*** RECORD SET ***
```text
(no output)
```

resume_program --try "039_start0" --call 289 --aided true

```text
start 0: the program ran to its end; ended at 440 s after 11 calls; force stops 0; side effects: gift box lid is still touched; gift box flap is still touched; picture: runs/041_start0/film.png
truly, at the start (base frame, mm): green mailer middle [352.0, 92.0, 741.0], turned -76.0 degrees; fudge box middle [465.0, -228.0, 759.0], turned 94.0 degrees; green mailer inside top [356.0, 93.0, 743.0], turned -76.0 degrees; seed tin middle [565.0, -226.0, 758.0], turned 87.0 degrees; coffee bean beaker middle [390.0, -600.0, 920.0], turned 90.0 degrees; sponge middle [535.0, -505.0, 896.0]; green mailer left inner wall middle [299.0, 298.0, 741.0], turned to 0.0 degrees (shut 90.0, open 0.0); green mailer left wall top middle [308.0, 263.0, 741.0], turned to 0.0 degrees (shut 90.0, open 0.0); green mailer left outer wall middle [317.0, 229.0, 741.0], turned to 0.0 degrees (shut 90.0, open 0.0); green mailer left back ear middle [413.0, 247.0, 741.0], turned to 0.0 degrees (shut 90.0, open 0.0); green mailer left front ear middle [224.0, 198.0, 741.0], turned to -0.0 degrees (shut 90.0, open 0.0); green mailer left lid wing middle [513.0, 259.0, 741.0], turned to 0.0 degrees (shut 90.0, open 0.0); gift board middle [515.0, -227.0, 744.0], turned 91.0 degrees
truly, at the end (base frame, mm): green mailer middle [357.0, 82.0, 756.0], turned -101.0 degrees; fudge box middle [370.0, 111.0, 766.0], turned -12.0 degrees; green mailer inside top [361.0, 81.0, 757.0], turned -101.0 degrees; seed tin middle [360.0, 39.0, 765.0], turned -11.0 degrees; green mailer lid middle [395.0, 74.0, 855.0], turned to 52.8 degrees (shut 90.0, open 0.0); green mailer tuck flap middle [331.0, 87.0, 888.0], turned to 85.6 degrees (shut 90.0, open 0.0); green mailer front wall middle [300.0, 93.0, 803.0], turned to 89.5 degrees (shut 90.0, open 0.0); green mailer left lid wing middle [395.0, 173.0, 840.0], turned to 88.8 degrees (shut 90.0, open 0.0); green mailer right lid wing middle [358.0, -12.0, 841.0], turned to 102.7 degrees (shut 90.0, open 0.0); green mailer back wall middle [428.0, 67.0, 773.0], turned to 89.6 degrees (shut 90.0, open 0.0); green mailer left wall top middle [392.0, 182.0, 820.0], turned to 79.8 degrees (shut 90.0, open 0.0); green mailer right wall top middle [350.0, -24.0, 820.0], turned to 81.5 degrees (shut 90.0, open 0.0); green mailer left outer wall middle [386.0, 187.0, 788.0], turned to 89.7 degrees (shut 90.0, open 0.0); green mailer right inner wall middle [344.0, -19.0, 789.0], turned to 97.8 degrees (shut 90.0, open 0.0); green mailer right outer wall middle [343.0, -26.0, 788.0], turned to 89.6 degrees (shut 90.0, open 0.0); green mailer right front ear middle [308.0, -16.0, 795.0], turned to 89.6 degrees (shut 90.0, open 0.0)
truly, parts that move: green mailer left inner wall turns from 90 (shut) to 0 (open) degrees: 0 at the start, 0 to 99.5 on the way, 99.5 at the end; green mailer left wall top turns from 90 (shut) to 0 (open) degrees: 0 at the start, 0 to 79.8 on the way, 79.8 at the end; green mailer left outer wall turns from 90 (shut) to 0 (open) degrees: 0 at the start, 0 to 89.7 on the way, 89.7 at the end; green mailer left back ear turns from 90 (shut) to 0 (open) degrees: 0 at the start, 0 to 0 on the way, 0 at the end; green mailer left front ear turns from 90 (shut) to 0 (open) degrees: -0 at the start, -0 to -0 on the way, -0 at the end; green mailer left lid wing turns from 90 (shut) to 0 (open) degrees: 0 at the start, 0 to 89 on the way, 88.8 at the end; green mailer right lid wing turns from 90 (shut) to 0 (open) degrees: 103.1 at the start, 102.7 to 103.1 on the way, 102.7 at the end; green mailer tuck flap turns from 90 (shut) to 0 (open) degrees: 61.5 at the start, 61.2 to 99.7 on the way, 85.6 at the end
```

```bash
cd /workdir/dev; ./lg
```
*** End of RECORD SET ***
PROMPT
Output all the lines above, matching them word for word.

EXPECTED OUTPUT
```text
(no output)
```

resume_program --try "039_start0" --call 289 --aided true

```text
start 0: the program ran to its end; ended at 440 s after 11 calls; force stops 0; side effects: gift box lid is still touched; gift box flap is still touched; picture: runs/041_start0/film.png
truly, at the start (base frame, mm): green mailer middle [352.0, 92.0, 741.0], turned -76.0 degrees; fudge box middle [465.0, -228.0, 759.0], turned 94.0 degrees; green mailer inside top [356.0, 93.0, 743.0], turned -76.0 degrees; seed tin middle [565.0, -226.0, 758.0], turned 87.0 degrees; coffee bean beaker middle [390.0, -600.0, 920.0], turned 90.0 degrees; sponge middle [535.0, -505.0, 896.0]; green mailer left inner wall middle [299.0, 298.0, 741.0], turned to 0.0 degrees (shut 90.0, open 0.0); green mailer left wall top middle [308.0, 263.0, 741.0], turned to 0.0 degrees (shut 90.0, open 0.0); green mailer left outer wall middle [317.0, 229.0, 741.0], turned to 0.0 degrees (shut 90.0, open 0.0); green mailer left back ear middle [413.0, 247.0, 741.0], turned to 0.0 degrees (shut 90.0, open 0.0); green mailer left front ear middle [224.0, 198.0, 741.0], turned to -0.0 degrees (shut 90.0, open 0.0); green mailer left lid wing middle [513.0, 259.0, 741.0], turned to 0.0 degrees (shut 90.0, open 0.0); gift board middle [515.0, -227.0, 744.0], turned 91.0 degrees
truly, at the end (base frame, mm): green mailer middle [357.0, 82.0, 756.0], turned -101.0 degrees; fudge box middle [370.0, 111.0, 766.0], turned -12.0 degrees; green mailer inside top [361.0, 81.0, 757.0], turned -101.0 degrees; seed tin middle [360.0, 39.0, 765.0], turned -11.0 degrees; green mailer lid middle [395.0, 74.0, 855.0], turned to 52.8 degrees (shut 90.0, open 0.0); green mailer tuck flap middle [331.0, 87.0, 888.0], turned to 85.6 degrees (shut 90.0, open 0.0); green mailer front wall middle [300.0, 93.0, 803.0], turned to 89.5 degrees (shut 90.0, open 0.0); green mailer left lid wing middle [395.0, 173.0, 840.0], turned to 88.8 degrees (shut 90.0, open 0.0); green mailer right lid wing middle [358.0, -12.0, 841.0], turned to 102.7 degrees (shut 90.0, open 0.0); green mailer back wall middle [428.0, 67.0, 773.0], turned to 89.6 degrees (shut 90.0, open 0.0); green mailer left wall top middle [392.0, 182.0, 820.0], turned to 79.8 degrees (shut 90.0, open 0.0); green mailer right wall top middle [350.0, -24.0, 820.0], turned to 81.5 degrees (shut 90.0, open 0.0); green mailer left outer wall middle [386.0, 187.0, 788.0], turned to 89.7 degrees (shut 90.0, open 0.0); green mailer right inner wall middle [344.0, -19.0, 789.0], turned to 97.8 degrees (shut 90.0, open 0.0); green mailer right outer wall middle [343.0, -26.0, 788.0], turned to 89.6 degrees (shut 90.0, open 0.0); green mailer right front ear middle [308.0, -16.0, 795.0], turned to 89.6 degrees (shut 90.0, open 0.0)
truly, parts that move: green mailer left inner wall turns from 90 (shut) to 0 (open) degrees: 0 at the start, 0 to 99.5 on the way, 99.5 at the end; green mailer left wall top turns from 90 (shut) to 0 (open) degrees: 0 at the start, 0 to 79.8 on the way, 79.8 at the end; green mailer left outer wall turns from 90 (shut) to 0 (open) degrees: 0 at the start, 0 to 89.7 on the way, 89.7 at the end; green mailer left back ear turns from 90 (shut) to 0 (open) degrees: 0 at the start, 0 to 0 on the way, 0 at the end; green mailer left front ear turns from 90 (shut) to 0 (open) degrees: -0 at the start, -0 to -0 on the way, -0 at the end; green mailer left lid wing turns from 90 (shut) to 0 (open) degrees: 0 at the start, 0 to 89 on the way, 88.8 at the end; green mailer right lid wing turns from 90 (shut) to 0 (open) degrees: 103.1 at the start, 102.7 to 103.1 on the way, 102.7 at the end; green mailer tuck flap turns from 90 (shut) to 0 (open) degrees: 61.5 at the start, 61.2 to 99.7 on the way, 85.6 at the end
```

```bash
cd /workdir/dev; ./lg
```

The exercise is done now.